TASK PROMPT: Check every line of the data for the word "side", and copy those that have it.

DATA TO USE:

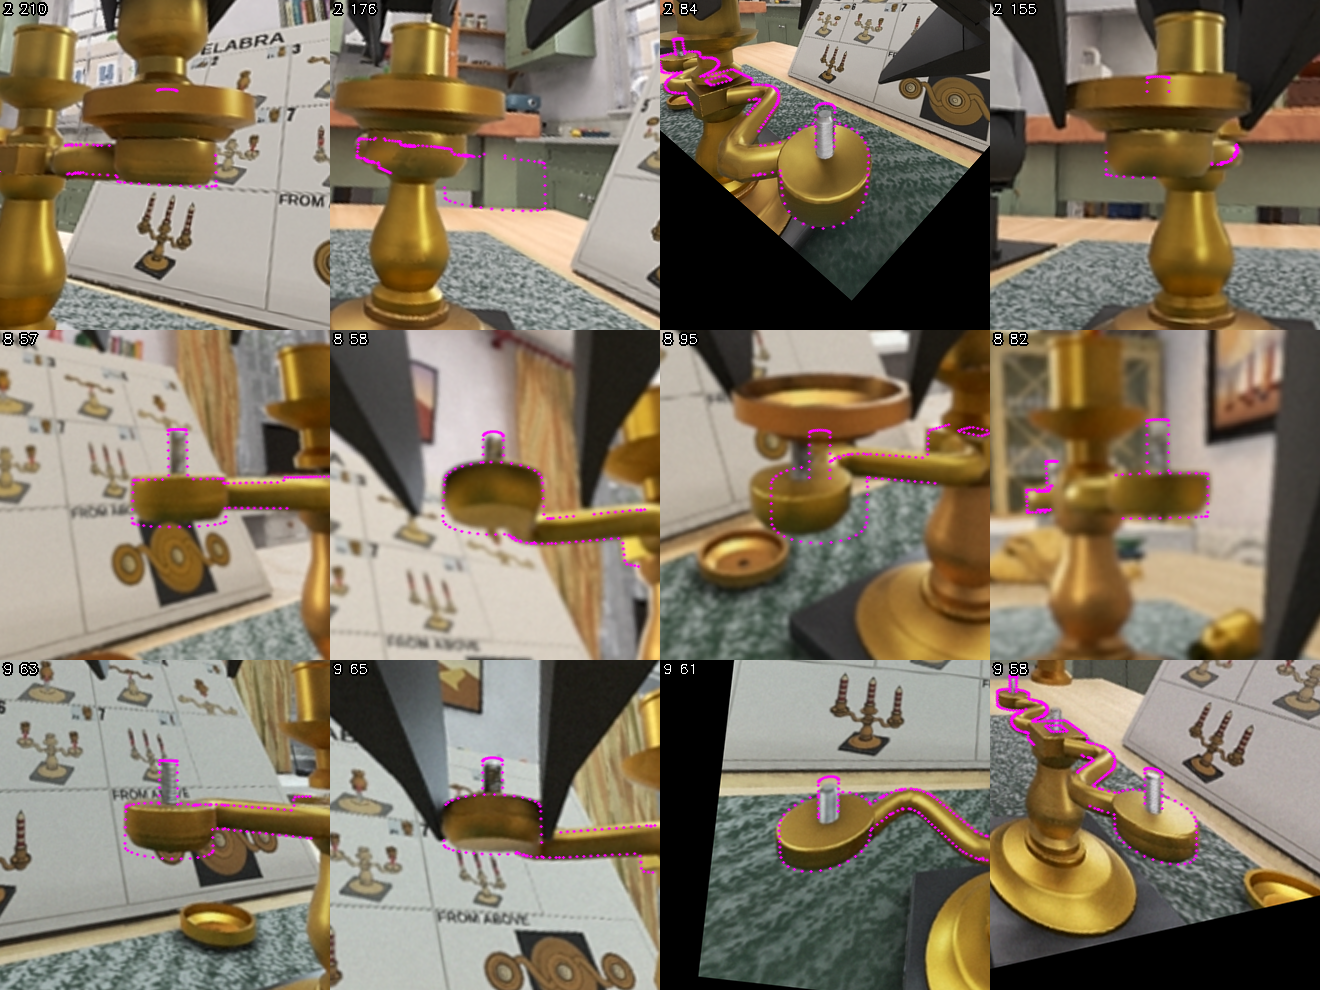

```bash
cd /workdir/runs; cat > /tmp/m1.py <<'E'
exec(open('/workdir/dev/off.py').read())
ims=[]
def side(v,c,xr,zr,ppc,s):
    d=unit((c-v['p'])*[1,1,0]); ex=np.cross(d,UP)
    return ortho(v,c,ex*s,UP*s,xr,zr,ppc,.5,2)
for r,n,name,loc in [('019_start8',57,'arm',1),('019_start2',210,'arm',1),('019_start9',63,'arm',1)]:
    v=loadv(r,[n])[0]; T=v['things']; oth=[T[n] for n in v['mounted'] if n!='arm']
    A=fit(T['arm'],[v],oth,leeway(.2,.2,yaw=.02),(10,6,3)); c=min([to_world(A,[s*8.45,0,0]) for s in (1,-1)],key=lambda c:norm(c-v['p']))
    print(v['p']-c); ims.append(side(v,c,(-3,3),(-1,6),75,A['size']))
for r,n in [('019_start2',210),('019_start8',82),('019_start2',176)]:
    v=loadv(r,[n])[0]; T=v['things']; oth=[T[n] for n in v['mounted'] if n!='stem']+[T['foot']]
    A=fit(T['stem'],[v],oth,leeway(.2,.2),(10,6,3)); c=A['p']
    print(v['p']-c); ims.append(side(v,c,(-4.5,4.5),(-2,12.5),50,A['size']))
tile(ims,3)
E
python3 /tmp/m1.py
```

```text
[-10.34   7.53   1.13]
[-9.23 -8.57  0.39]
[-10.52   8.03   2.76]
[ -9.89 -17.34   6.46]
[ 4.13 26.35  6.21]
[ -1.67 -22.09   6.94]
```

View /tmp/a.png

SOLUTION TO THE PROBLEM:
def side(v,c,xr,zr,ppc,s):
    print(v['p']-c); ims.append(side(v,c,(-3,3),(-1,6),75,A['size']))
    print(v['p']-c); ims.append(side(v,c,(-4.5,4.5),(-2,12.5),50,A['size']))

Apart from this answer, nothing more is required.